IGS #4, Chapter 57
Added 2025-09-15 15:32:49 +0000 UTCLeonis
This couldn’t be considered sacred ground, yet somehow it still felt like it. Leonis inhaled deeply, trying to come to terms with what he was seeing all around him—the endless biers, the still forms, their missing legends—and failed. He just couldn’t wrap his mind around it.
Had they been lying here for centuries? In the dark, lost to their own kind, trapped by the Herdsmen in a living mausoleum? Why? The question resonated deep within him, a single, plangent cry: why deprive their ranks of these warriors, these leaders, these geniuses?
Everybody seemed equally stunned.
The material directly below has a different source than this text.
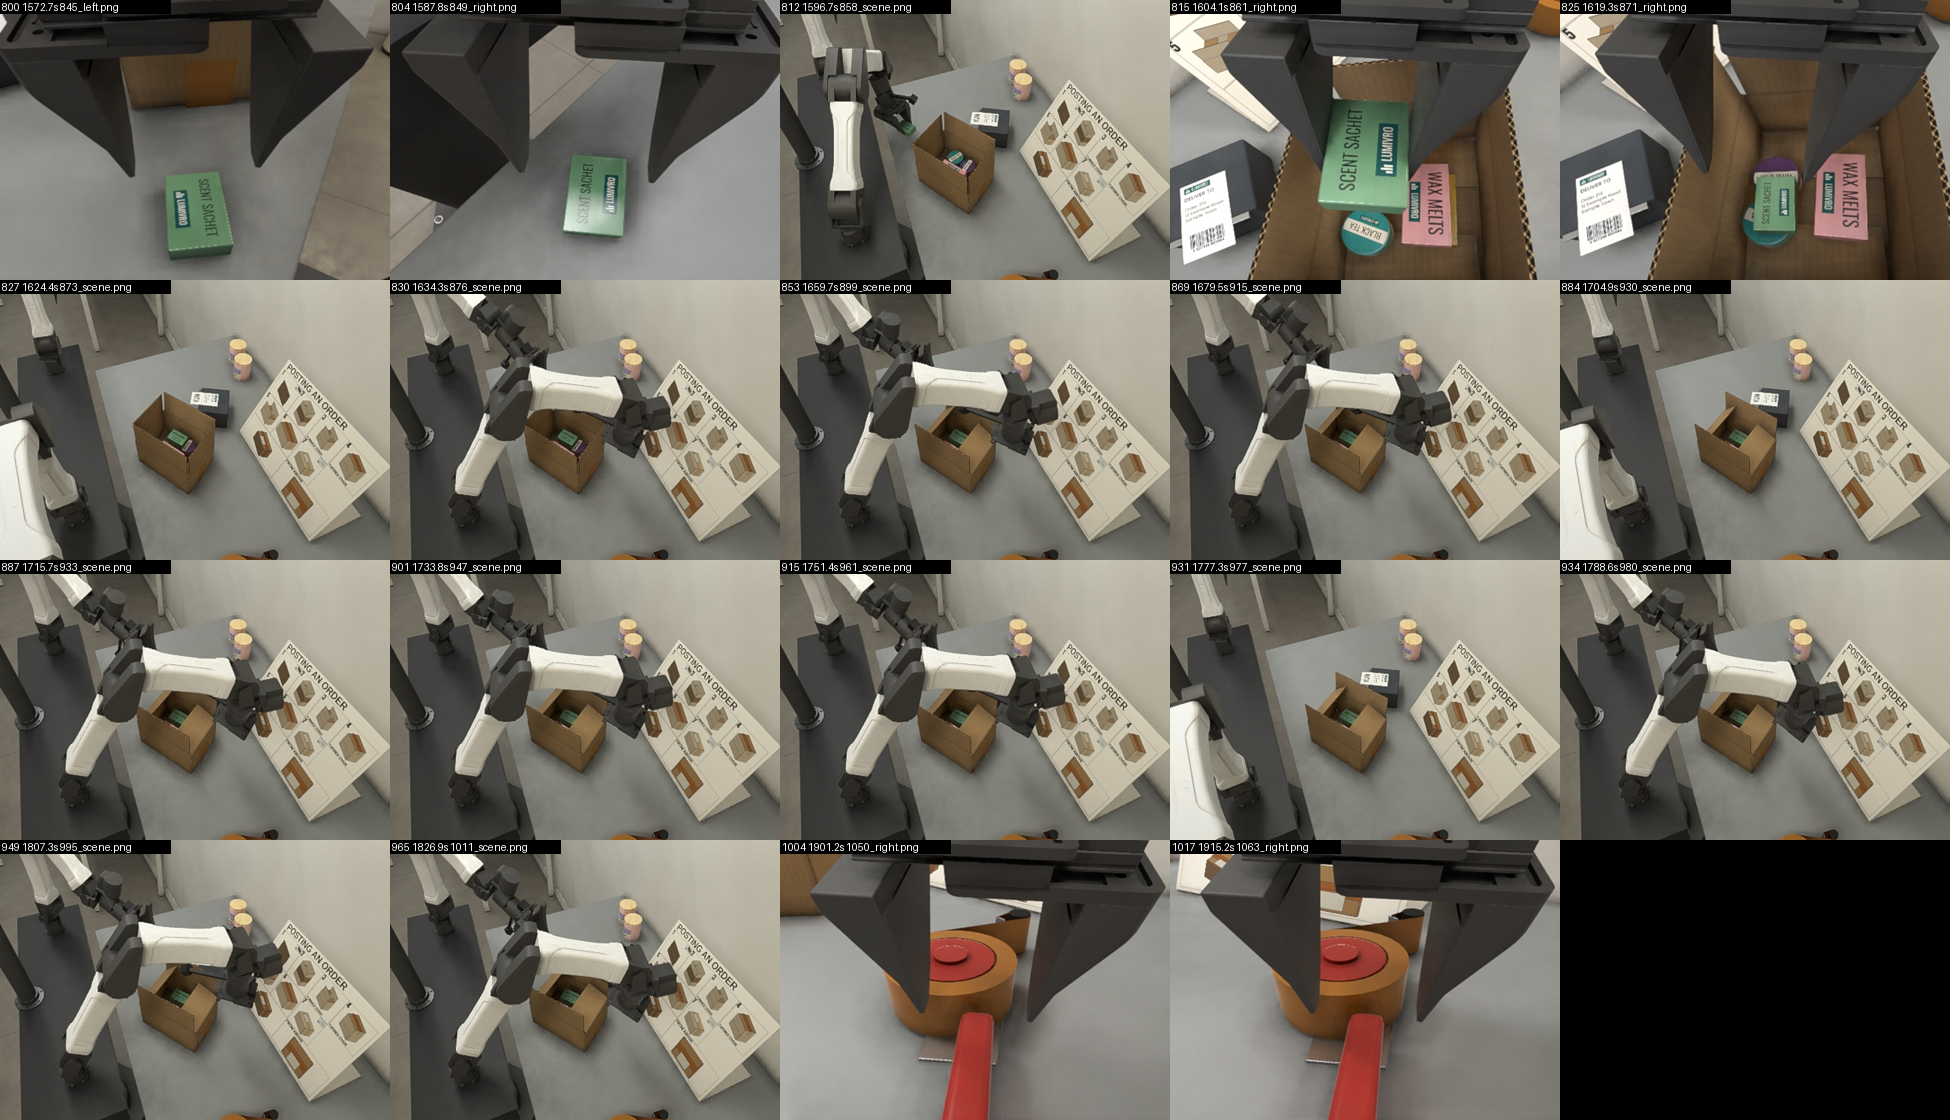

He’d drifted alongside Jova to gaze upon the body of Iulius the Golden, and then moved past the first row, to the second ring, and stopped before one of the ornate platforms to gaze in fascination upon the severe and handsome features of a woman. Even in repose her lips were pulled into the slightest of frowns. BEREKERAH was all the plaque read, but for some reason the name caused him to shiver, as if he recognized it on some ancestral level, something beyond the limits of human memory.
Then they weren’t alone.
The eidolon turned abruptly to stare into the darkness, and the rest of them oriented in the same direction. Movement, and then a stylishly clad… automaton? Construct? Could it be a fiend? emerged from the gloom to stand before them, as alien and inscrutable as the purpose of this tomb.
With a flicker of intent, Leonis Ignited his Heart and glanced back and around their group, ascertaining everyone’s location.
“Who are you?” demanded Jova, tone cold and imperious.
The impossible figure remain stock still, observing them, taking their measure. Leonis could sense its foul intent, yet—could this be considered a Herdsmen? No.
“It’s a guardian,” he said, voice low.
Everybody was tense, frozen, unsure as how to proceed. The creature gave them nothing. No movement, no means of divining its intent.
“It’s not a fiend,” said Xandera softly. “And I can sense more of them around us. Many more.”
“What do you think, Jova?” Druanna sounded almost amused. “Strike while we can?”
“Who are you?” demanded Jova again, but Leonis could sense her growing impatience, born, no doubt, from her awareness of having died here before. “Answer, or we’ll—”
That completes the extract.